Insert into kv, k key value. We're gonna bind them in. There they are. On conflict key, do update set value, excluded dot value. So this is saying if we're inserting a key that already exists, just update the value instead.

This is an upsert. Pretty cool that SQL Lite does this. I do like that. If it's a read, select star from kv, where key equals key. That's it.

And then we put out w or r for read or write, and then write all the timings to a JSON file, and then we calculate the percentage, etcetera. So that is the methodology. Hopefully it is close enough to real world as to be useful, but it's at least close enough to each other for a relative comparison. So, let's do some comparisons. I've got them up side by side here, but the first one we're gonna do is the kvone database and we're gonna run 50 1,000 queries per process and I think we're gonna go ahead and run 25 processes which is the default.

So, let's run this and see what happens. So it's about to start and we're off to the races. So you can see each one is trying to get up to 50,000 and there we go. So, the d b was kvone and as, as a reminder, 1 is row id, 2 is no row ID. So this is the row ID, table.

25 processes, 50,000. So we had what does that come out to? A 1,000,000 a quarter? Queries. And here's the p 50 through 99.
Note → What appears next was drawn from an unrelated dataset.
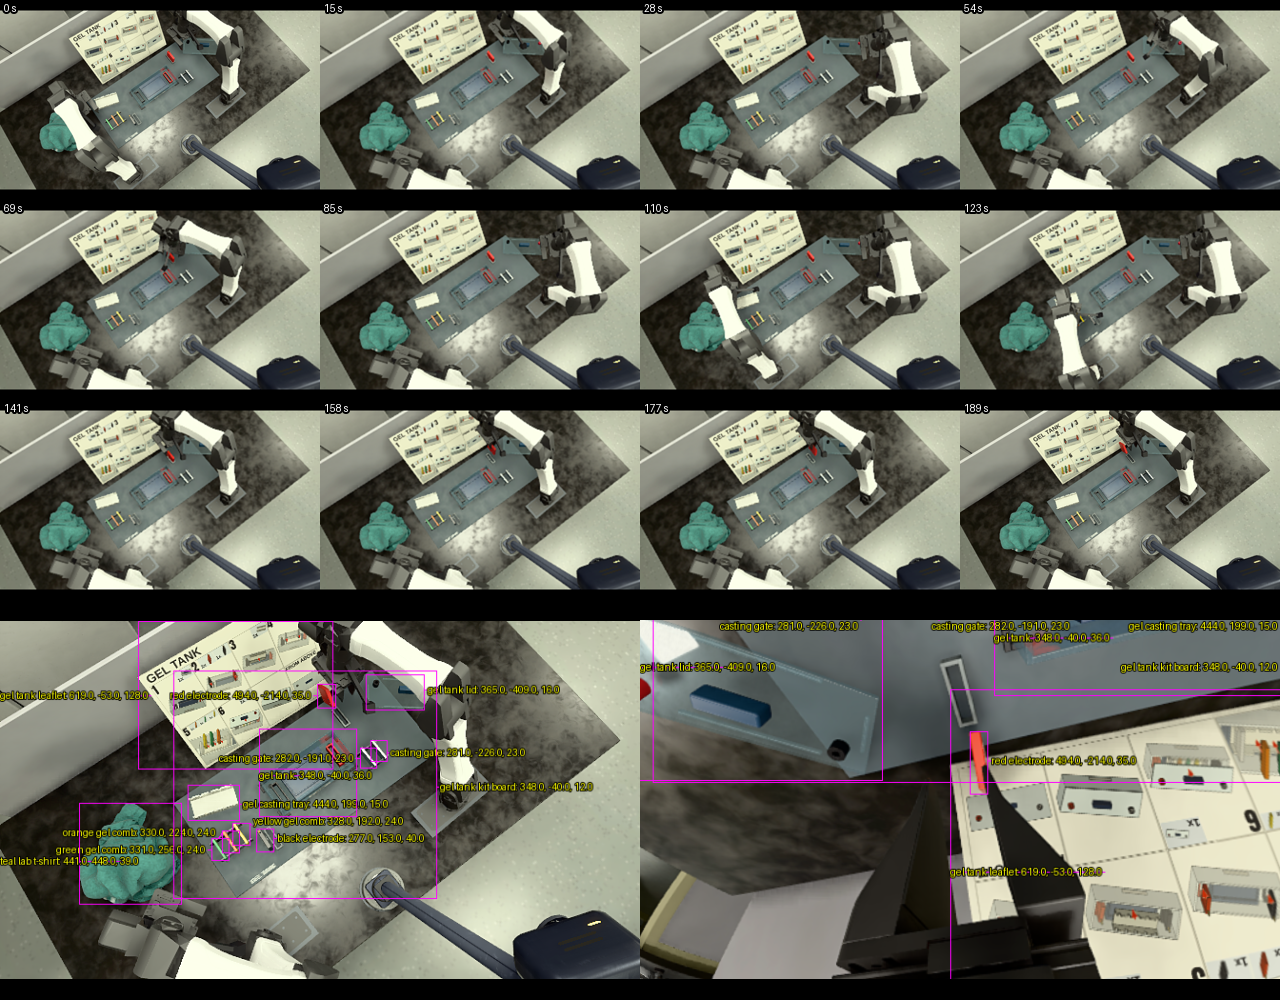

Honestly, it's I mean, without row ID or or a row ID table is plenty fast. The p 99 is at point 89 milliseconds. So let's, let's run this again. So we'll say arbenchdb equals, kv2andqueries equals 51, 23, 50,000. So this is the one with no row ID.

And so, I think what we're about to discover is that it doesn't make a difference on this machine. This is running on a m one MacBook. So you'll see here, if we look at the p 90 or the p 95 is slightly faster. P 90 p 90 is slightly faster. So the reads are slightly faster except for the p 99.

We got one errant read out here. And, weirdly, the writes are slightly faster. And this is so this is so slight to me that it's, noise. It doesn't it's not real. This is too close to be real.

I mean, we're talking about, 0 less than 1 milliseconds difference. It's just it's just not real. There's no difference. And so it's it's interesting here that the without row ID table is not that much faster. I think one thing that we can see if we change into database and, list it out, we should see There we go.

Kv2 is smaller than kv1. So the the table that has no row ID is in fact smaller, that database is. So let's open this up. I don't remember the commands to make it pretty, so we're gonna look at 3 megabytes versus 3.4 megabytes. Because it is maintaining 2 b trees, so the the table that has the row ID is maintaining 2 b trees and the table without the row ID is only maintaining 1 b tree, that means there's less data in this second database.

So my, my suggestion to you is that you don't worry about without row ID as an optimization until until you're near the end. Once you're near the end of development and you look around knowing everything you know, you might run some tests on your data to see if there's a without row ID optimization that could be made. But I wouldn't worry about it too much and it's definitely not the first thing I would reach for. The first thing I would reach for is indexes.